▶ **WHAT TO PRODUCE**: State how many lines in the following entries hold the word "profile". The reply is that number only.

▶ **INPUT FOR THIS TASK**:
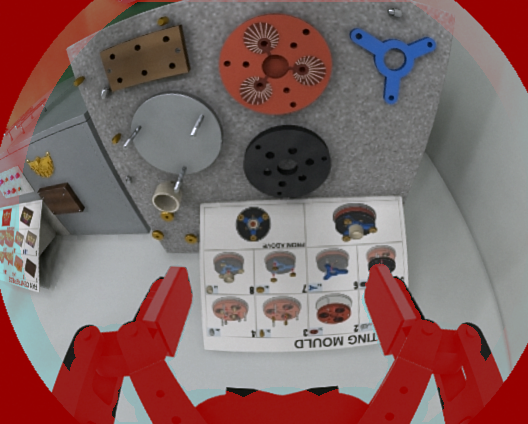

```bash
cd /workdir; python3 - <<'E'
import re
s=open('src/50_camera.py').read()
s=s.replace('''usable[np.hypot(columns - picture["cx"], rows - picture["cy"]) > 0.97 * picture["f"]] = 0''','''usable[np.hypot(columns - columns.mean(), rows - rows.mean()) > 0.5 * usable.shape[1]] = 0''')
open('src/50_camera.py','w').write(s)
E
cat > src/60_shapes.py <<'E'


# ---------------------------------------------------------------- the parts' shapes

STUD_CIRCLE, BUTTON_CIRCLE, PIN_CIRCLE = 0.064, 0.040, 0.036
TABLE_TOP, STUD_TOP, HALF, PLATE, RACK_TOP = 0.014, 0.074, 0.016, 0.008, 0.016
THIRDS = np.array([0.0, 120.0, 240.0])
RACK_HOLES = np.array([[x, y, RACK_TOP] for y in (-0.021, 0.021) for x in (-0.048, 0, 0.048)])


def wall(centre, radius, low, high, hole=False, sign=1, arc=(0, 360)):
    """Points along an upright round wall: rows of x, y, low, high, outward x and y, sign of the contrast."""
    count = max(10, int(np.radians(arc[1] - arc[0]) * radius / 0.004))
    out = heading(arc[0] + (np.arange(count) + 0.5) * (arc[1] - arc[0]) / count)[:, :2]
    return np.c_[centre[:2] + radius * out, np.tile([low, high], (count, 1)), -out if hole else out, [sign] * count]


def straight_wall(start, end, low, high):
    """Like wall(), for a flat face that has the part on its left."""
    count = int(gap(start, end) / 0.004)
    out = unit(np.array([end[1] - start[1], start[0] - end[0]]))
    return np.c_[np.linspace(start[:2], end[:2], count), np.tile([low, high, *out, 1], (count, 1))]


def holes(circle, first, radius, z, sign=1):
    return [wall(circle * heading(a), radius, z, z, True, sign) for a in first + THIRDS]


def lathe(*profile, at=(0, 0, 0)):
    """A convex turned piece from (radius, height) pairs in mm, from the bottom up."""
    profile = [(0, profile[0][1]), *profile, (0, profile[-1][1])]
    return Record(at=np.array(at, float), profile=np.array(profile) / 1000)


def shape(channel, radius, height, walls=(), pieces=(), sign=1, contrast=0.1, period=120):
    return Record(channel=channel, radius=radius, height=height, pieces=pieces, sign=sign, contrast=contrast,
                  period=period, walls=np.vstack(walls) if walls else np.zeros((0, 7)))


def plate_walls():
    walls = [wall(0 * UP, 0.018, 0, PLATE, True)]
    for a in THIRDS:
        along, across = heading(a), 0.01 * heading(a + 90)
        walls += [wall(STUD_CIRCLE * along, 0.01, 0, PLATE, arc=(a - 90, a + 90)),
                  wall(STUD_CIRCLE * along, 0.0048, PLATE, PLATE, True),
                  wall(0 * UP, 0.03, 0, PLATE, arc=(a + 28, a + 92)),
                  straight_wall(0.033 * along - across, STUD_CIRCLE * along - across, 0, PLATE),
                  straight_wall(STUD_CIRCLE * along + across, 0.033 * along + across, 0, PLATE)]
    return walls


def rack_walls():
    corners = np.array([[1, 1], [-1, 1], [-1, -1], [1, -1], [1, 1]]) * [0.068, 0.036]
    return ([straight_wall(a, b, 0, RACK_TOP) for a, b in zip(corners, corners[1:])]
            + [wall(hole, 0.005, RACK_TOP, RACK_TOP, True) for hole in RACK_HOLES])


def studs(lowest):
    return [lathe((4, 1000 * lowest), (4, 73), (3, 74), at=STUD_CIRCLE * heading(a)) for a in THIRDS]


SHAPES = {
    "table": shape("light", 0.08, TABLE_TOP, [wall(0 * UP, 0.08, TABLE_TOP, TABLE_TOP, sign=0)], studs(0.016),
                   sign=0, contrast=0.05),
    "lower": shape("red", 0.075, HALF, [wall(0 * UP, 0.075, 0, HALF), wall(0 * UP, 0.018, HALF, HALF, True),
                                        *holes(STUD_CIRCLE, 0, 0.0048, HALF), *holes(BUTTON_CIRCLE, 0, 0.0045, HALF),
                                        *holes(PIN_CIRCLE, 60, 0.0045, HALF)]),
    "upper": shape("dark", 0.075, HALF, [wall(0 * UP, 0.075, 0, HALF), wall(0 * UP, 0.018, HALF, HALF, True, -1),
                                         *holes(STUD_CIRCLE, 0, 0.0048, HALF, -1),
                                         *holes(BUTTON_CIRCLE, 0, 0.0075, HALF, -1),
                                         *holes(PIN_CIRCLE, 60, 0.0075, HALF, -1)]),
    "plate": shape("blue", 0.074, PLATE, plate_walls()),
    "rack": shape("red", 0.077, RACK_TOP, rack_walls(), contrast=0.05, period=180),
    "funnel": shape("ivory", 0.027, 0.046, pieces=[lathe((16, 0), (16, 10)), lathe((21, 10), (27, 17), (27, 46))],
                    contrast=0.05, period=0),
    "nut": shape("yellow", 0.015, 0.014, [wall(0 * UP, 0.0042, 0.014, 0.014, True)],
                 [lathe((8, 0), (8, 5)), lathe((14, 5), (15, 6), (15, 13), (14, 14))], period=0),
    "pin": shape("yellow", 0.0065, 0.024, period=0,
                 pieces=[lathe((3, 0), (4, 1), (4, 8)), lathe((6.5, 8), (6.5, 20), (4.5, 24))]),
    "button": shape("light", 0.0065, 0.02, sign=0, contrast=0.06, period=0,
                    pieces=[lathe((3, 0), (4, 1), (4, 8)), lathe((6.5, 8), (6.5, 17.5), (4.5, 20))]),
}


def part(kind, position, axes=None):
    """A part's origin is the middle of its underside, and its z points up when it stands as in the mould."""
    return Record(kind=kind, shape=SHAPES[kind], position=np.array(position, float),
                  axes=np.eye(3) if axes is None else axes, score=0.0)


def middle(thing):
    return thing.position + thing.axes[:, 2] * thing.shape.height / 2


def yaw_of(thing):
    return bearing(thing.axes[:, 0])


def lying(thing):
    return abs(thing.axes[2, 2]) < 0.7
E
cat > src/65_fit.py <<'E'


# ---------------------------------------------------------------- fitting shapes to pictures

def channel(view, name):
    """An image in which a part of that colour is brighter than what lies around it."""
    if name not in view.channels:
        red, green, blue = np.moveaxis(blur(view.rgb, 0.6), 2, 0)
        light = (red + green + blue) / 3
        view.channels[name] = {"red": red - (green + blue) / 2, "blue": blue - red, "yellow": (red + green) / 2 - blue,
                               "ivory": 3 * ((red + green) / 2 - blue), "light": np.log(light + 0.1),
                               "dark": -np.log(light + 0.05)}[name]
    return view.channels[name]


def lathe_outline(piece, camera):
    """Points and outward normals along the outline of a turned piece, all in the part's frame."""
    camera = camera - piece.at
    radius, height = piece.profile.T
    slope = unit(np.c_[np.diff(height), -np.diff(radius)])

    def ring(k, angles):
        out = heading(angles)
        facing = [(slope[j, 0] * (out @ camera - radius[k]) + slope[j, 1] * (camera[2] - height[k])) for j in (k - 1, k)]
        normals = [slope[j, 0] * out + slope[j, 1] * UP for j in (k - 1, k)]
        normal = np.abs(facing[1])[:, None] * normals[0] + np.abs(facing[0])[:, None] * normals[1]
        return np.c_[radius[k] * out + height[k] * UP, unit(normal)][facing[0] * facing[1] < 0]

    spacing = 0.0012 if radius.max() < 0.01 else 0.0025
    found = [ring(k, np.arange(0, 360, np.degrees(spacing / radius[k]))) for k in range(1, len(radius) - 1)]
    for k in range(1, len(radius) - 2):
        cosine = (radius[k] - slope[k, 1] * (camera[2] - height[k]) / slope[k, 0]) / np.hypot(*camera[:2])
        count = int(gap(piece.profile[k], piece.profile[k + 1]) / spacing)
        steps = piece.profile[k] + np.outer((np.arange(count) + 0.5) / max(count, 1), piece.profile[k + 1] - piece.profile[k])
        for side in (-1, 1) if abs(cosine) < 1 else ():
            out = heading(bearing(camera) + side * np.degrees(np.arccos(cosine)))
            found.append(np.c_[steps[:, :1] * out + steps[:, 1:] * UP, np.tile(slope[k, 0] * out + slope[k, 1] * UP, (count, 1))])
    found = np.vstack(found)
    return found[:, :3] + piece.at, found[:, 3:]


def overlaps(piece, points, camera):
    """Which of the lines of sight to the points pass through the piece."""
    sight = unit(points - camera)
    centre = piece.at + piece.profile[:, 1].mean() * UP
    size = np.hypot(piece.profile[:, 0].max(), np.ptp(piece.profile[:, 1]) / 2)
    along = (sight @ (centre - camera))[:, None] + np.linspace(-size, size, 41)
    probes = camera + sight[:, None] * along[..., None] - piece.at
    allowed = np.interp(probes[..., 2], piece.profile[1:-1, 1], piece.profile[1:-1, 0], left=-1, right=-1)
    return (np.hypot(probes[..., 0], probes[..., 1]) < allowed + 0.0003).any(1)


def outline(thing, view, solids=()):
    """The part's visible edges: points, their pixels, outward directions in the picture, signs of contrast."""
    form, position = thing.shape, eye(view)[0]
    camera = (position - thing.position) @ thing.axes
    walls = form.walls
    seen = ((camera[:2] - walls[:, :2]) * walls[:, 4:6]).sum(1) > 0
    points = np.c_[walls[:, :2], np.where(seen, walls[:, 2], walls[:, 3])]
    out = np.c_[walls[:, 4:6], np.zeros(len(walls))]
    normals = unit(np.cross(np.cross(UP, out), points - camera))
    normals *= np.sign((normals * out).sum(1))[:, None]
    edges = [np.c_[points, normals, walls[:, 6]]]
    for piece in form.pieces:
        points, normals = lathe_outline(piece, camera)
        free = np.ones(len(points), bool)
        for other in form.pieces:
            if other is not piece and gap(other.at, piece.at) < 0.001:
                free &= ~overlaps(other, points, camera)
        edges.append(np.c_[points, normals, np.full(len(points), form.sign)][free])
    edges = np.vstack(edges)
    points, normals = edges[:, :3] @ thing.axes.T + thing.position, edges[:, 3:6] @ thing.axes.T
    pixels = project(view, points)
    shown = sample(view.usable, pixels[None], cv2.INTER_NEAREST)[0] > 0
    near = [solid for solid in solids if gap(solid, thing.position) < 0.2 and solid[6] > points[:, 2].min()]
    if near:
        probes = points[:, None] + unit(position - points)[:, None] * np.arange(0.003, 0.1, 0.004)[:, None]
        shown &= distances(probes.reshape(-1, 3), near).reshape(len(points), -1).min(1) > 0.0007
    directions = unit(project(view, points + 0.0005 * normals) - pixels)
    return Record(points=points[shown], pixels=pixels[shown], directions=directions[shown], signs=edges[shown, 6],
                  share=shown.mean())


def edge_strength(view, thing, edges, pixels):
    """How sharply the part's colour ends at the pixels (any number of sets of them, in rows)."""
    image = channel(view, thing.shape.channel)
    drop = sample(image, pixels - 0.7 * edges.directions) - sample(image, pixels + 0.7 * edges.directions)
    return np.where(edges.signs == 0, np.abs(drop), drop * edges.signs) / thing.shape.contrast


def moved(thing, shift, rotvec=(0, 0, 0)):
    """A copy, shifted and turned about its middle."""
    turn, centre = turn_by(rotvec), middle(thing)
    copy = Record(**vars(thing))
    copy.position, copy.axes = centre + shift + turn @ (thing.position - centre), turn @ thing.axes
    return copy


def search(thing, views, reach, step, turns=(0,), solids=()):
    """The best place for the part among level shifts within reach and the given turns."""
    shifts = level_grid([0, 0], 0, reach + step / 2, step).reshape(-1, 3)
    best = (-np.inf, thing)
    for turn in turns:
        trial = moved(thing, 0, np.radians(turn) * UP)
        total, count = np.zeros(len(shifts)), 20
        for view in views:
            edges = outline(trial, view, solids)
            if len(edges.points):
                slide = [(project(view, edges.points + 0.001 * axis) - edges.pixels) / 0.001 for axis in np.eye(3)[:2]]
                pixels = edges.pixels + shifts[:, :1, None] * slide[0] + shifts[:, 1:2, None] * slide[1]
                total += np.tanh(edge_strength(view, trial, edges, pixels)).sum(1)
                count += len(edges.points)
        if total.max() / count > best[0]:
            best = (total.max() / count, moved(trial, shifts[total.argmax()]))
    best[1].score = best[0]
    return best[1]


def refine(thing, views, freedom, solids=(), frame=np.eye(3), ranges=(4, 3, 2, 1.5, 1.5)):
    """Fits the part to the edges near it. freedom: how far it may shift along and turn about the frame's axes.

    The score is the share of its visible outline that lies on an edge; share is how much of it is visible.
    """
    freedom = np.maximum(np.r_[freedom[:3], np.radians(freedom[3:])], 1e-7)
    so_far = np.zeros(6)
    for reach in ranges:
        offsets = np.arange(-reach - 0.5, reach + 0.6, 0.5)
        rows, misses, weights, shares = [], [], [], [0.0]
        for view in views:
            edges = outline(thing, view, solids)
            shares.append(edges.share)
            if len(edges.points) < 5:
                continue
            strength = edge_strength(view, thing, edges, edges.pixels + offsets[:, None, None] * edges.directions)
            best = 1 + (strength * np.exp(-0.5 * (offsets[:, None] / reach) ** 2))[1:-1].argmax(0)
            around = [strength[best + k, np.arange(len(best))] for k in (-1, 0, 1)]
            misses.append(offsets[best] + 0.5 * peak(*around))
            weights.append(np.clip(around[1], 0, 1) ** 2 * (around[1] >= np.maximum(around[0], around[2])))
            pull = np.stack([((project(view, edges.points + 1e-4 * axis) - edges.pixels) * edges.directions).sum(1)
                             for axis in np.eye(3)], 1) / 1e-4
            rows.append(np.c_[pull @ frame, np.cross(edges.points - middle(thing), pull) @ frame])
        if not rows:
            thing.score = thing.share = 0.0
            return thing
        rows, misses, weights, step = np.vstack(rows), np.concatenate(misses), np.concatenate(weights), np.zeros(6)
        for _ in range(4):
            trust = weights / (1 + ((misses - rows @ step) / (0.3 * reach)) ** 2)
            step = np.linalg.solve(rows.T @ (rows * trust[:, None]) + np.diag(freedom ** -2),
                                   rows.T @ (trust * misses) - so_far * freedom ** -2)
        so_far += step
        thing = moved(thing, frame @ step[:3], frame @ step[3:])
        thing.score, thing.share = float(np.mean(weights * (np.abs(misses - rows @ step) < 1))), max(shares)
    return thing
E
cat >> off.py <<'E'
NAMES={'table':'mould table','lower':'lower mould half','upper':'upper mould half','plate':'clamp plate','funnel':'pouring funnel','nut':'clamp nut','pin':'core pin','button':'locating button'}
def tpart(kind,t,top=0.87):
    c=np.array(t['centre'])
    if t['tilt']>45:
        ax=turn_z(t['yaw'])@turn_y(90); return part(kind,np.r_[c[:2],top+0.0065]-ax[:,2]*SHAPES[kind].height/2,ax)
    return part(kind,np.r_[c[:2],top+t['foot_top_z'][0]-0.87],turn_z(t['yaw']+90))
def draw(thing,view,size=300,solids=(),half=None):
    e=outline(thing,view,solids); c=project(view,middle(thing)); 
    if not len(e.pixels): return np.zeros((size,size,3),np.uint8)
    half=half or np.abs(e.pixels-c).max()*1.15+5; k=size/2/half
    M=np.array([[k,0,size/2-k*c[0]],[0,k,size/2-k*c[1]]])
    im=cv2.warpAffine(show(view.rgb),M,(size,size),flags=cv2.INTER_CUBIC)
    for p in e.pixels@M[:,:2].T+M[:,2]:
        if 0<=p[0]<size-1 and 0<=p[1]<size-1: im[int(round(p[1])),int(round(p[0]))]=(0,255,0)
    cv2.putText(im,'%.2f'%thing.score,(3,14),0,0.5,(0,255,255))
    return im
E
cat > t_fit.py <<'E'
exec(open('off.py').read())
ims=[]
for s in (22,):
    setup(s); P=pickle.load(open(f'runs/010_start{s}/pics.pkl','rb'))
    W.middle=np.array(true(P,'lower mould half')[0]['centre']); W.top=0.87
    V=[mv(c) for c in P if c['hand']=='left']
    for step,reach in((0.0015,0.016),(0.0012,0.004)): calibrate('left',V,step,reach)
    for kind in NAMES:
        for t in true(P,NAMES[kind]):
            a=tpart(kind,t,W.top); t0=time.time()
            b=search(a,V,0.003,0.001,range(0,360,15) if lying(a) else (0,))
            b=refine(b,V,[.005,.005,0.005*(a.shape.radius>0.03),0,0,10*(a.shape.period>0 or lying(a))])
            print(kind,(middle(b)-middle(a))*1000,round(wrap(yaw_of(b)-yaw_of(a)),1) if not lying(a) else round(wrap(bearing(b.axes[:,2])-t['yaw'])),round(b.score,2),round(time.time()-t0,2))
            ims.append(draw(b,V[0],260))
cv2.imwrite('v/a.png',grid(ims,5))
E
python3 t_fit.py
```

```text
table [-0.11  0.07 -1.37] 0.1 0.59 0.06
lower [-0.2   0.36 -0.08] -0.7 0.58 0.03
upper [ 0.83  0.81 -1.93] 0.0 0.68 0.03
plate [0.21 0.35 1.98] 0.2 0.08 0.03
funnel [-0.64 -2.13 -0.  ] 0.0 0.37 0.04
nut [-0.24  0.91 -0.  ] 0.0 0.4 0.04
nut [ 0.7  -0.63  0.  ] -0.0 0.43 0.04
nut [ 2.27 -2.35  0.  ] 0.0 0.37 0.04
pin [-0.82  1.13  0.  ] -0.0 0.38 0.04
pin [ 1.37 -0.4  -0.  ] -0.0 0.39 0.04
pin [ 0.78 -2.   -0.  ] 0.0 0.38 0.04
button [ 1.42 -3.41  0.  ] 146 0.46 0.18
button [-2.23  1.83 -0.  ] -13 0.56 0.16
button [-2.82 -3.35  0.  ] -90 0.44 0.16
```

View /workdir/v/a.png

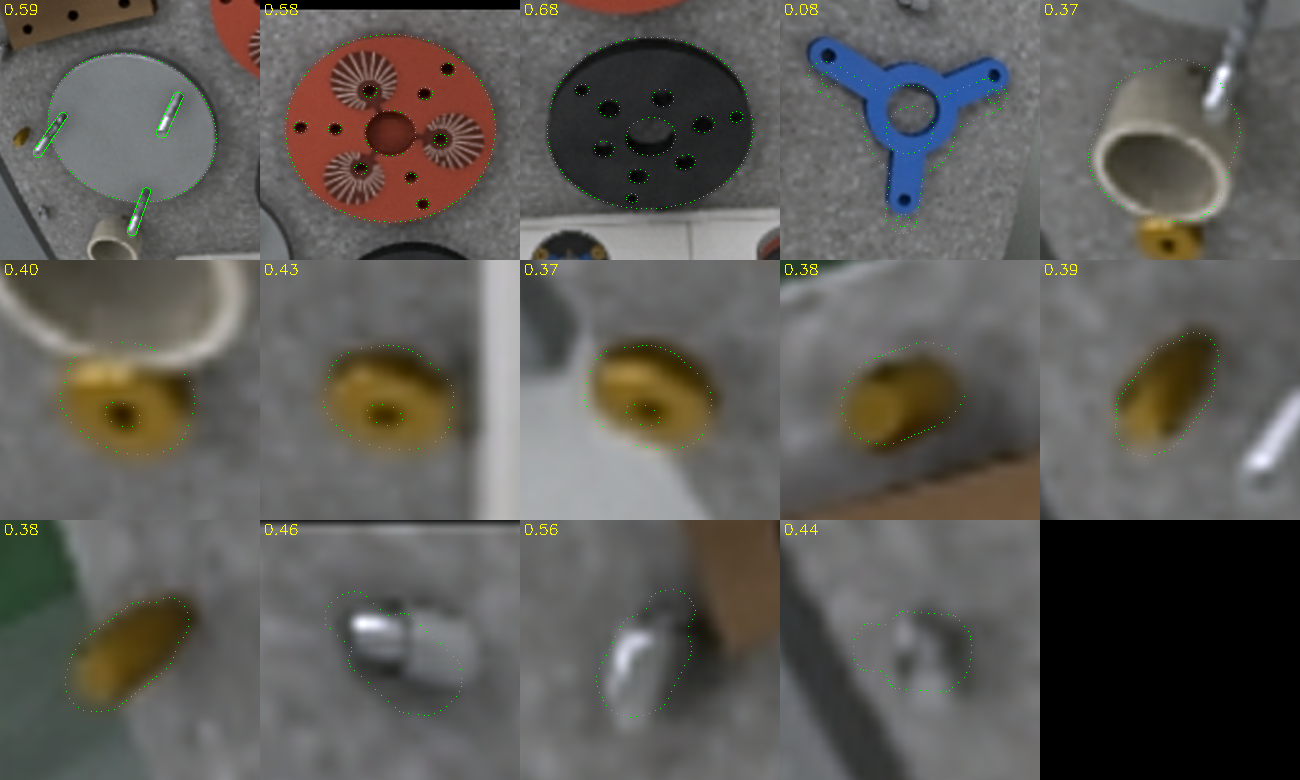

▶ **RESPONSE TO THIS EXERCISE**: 9